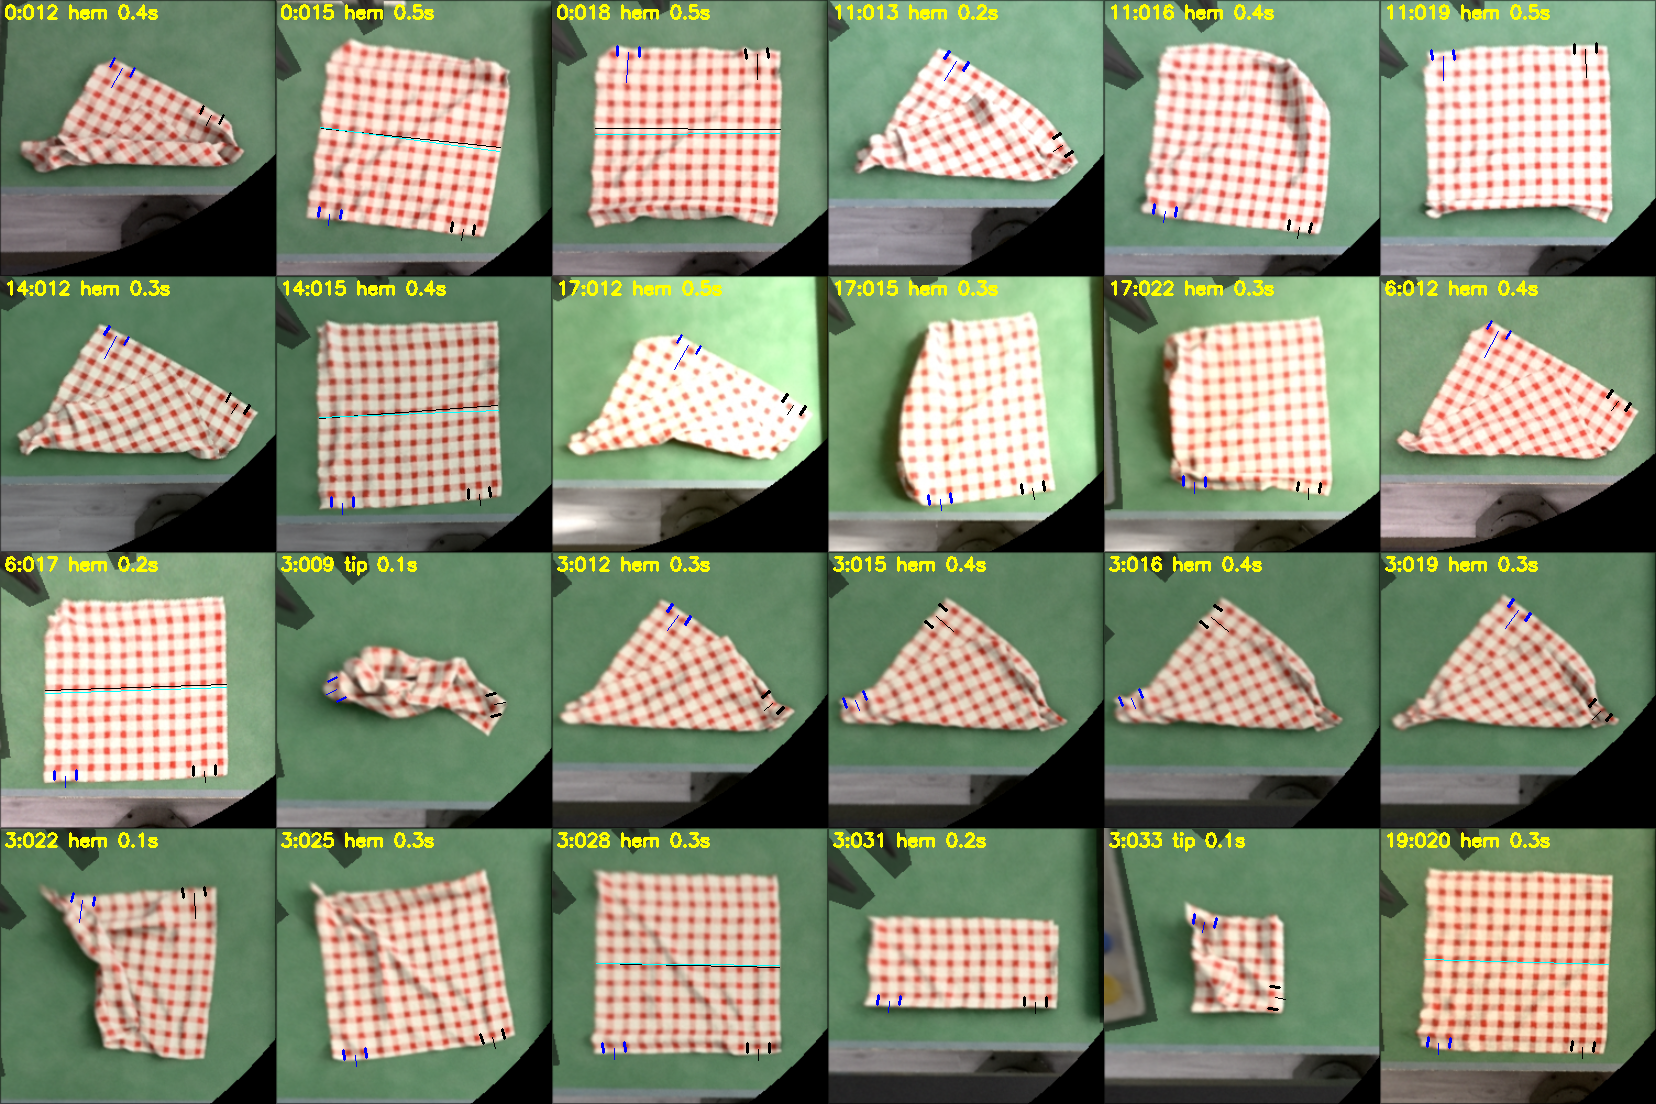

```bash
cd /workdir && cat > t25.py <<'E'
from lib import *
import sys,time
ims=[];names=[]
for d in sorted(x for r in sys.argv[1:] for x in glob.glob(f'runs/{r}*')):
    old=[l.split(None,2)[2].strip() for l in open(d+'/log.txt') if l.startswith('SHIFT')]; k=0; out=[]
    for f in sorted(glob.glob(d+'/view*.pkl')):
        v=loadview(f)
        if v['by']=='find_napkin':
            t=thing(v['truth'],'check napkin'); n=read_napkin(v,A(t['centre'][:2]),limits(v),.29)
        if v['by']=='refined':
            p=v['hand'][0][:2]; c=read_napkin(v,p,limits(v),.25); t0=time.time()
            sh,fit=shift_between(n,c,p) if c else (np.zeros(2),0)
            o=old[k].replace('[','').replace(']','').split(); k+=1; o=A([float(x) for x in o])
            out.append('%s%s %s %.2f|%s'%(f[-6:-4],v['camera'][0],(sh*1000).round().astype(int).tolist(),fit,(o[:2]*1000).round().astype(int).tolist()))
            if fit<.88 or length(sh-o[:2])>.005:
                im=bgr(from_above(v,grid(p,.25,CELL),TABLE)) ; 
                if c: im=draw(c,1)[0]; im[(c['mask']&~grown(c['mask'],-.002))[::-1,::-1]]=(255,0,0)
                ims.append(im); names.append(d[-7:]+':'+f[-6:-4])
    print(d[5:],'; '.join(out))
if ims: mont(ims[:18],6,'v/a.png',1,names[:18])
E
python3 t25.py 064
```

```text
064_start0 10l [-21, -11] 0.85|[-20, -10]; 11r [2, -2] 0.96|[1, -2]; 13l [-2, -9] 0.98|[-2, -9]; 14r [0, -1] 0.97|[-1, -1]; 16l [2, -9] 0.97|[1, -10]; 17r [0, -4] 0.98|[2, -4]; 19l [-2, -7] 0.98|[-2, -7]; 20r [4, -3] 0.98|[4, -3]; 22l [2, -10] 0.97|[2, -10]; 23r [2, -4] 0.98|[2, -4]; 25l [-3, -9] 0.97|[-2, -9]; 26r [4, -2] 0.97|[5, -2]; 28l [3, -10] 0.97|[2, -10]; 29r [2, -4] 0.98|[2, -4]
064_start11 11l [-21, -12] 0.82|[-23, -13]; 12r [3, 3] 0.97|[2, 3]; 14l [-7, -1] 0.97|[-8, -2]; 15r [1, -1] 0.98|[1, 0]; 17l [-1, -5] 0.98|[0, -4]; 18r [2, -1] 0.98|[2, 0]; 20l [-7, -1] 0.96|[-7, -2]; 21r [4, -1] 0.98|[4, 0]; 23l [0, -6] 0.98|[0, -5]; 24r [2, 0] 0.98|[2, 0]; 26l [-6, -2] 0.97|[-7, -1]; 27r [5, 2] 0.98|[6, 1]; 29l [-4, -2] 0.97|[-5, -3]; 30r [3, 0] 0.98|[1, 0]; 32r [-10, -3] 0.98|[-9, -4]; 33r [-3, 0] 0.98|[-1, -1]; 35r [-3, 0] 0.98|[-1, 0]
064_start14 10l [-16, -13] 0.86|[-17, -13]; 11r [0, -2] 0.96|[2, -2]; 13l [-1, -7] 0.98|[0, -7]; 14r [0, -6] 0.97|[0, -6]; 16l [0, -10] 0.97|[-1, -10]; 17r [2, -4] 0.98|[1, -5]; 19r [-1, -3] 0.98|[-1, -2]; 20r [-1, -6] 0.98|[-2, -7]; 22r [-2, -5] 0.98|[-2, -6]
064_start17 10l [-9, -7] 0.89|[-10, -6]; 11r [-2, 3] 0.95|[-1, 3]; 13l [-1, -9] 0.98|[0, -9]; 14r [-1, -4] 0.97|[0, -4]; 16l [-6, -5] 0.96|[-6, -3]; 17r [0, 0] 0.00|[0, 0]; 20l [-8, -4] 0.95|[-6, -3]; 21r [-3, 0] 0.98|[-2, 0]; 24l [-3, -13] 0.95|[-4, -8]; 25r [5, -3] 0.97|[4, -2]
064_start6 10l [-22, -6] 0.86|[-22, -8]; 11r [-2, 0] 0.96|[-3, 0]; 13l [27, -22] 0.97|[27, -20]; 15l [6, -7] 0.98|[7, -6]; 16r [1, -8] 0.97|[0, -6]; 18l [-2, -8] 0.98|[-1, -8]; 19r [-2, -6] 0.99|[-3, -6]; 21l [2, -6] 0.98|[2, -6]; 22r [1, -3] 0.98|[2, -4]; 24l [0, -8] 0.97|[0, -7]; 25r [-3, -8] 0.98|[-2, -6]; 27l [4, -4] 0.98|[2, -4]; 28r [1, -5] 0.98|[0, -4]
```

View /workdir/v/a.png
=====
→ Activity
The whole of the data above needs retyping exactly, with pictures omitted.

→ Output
```bash
cd /workdir && cat > t25.py <<'E'
from lib import *
import sys,time
ims=[];names=[]
for d in sorted(x for r in sys.argv[1:] for x in glob.glob(f'runs/{r}*')):
    old=[l.split(None,2)[2].strip() for l in open(d+'/log.txt') if l.startswith('SHIFT')]; k=0; out=[]
    for f in sorted(glob.glob(d+'/view*.pkl')):
        v=loadview(f)
        if v['by']=='find_napkin':
            t=thing(v['truth'],'check napkin'); n=read_napkin(v,A(t['centre'][:2]),limits(v),.29)
        if v['by']=='refined':
            p=v['hand'][0][:2]; c=read_napkin(v,p,limits(v),.25); t0=time.time()
            sh,fit=shift_between(n,c,p) if c else (np.zeros(2),0)
            o=old[k].replace('[','').replace(']','').split(); k+=1; o=A([float(x) for x in o])
            out.append('%s%s %s %.2f|%s'%(f[-6:-4],v['camera'][0],(sh*1000).round().astype(int).tolist(),fit,(o[:2]*1000).round().astype(int).tolist()))
            if fit<.88 or length(sh-o[:2])>.005:
                im=bgr(from_above(v,grid(p,.25,CELL),TABLE)) ; 
                if c: im=draw(c,1)[0]; im[(c['mask']&~grown(c['mask'],-.002))[::-1,::-1]]=(255,0,0)
                ims.append(im); names.append(d[-7:]+':'+f[-6:-4])
    print(d[5:],'; '.join(out))
if ims: mont(ims[:18],6,'v/a.png',1,names[:18])
E
python3 t25.py 064
```

```text
064_start0 10l [-21, -11] 0.85|[-20, -10]; 11r [2, -2] 0.96|[1, -2]; 13l [-2, -9] 0.98|[-2, -9]; 14r [0, -1] 0.97|[-1, -1]; 16l [2, -9] 0.97|[1, -10]; 17r [0, -4] 0.98|[2, -4]; 19l [-2, -7] 0.98|[-2, -7]; 20r [4, -3] 0.98|[4, -3]; 22l [2, -10] 0.97|[2, -10]; 23r [2, -4] 0.98|[2, -4]; 25l [-3, -9] 0.97|[-2, -9]; 26r [4, -2] 0.97|[5, -2]; 28l [3, -10] 0.97|[2, -10]; 29r [2, -4] 0.98|[2, -4]
064_start11 11l [-21, -12] 0.82|[-23, -13]; 12r [3, 3] 0.97|[2, 3]; 14l [-7, -1] 0.97|[-8, -2]; 15r [1, -1] 0.98|[1, 0]; 17l [-1, -5] 0.98|[0, -4]; 18r [2, -1] 0.98|[2, 0]; 20l [-7, -1] 0.96|[-7, -2]; 21r [4, -1] 0.98|[4, 0]; 23l [0, -6] 0.98|[0, -5]; 24r [2, 0] 0.98|[2, 0]; 26l [-6, -2] 0.97|[-7, -1]; 27r [5, 2] 0.98|[6, 1]; 29l [-4, -2] 0.97|[-5, -3]; 30r [3, 0] 0.98|[1, 0]; 32r [-10, -3] 0.98|[-9, -4]; 33r [-3, 0] 0.98|[-1, -1]; 35r [-3, 0] 0.98|[-1, 0]
064_start14 10l [-16, -13] 0.86|[-17, -13]; 11r [0, -2] 0.96|[2, -2]; 13l [-1, -7] 0.98|[0, -7]; 14r [0, -6] 0.97|[0, -6]; 16l [0, -10] 0.97|[-1, -10]; 17r [2, -4] 0.98|[1, -5]; 19r [-1, -3] 0.98|[-1, -2]; 20r [-1, -6] 0.98|[-2, -7]; 22r [-2, -5] 0.98|[-2, -6]
064_start17 10l [-9, -7] 0.89|[-10, -6]; 11r [-2, 3] 0.95|[-1, 3]; 13l [-1, -9] 0.98|[0, -9]; 14r [-1, -4] 0.97|[0, -4]; 16l [-6, -5] 0.96|[-6, -3]; 17r [0, 0] 0.00|[0, 0]; 20l [-8, -4] 0.95|[-6, -3]; 21r [-3, 0] 0.98|[-2, 0]; 24l [-3, -13] 0.95|[-4, -8]; 25r [5, -3] 0.97|[4, -2]
064_start6 10l [-22, -6] 0.86|[-22, -8]; 11r [-2, 0] 0.96|[-3, 0]; 13l [27, -22] 0.97|[27, -20]; 15l [6, -7] 0.98|[7, -6]; 16r [1, -8] 0.97|[0, -6]; 18l [-2, -8] 0.98|[-1, -8]; 19r [-2, -6] 0.99|[-3, -6]; 21l [2, -6] 0.98|[2, -6]; 22r [1, -3] 0.98|[2, -4]; 24l [0, -8] 0.97|[0, -7]; 25r [-3, -8] 0.98|[-2, -6]; 27l [4, -4] 0.98|[2, -4]; 28r [1, -5] 0.98|[0, -4]
```

View /workdir/v/a.png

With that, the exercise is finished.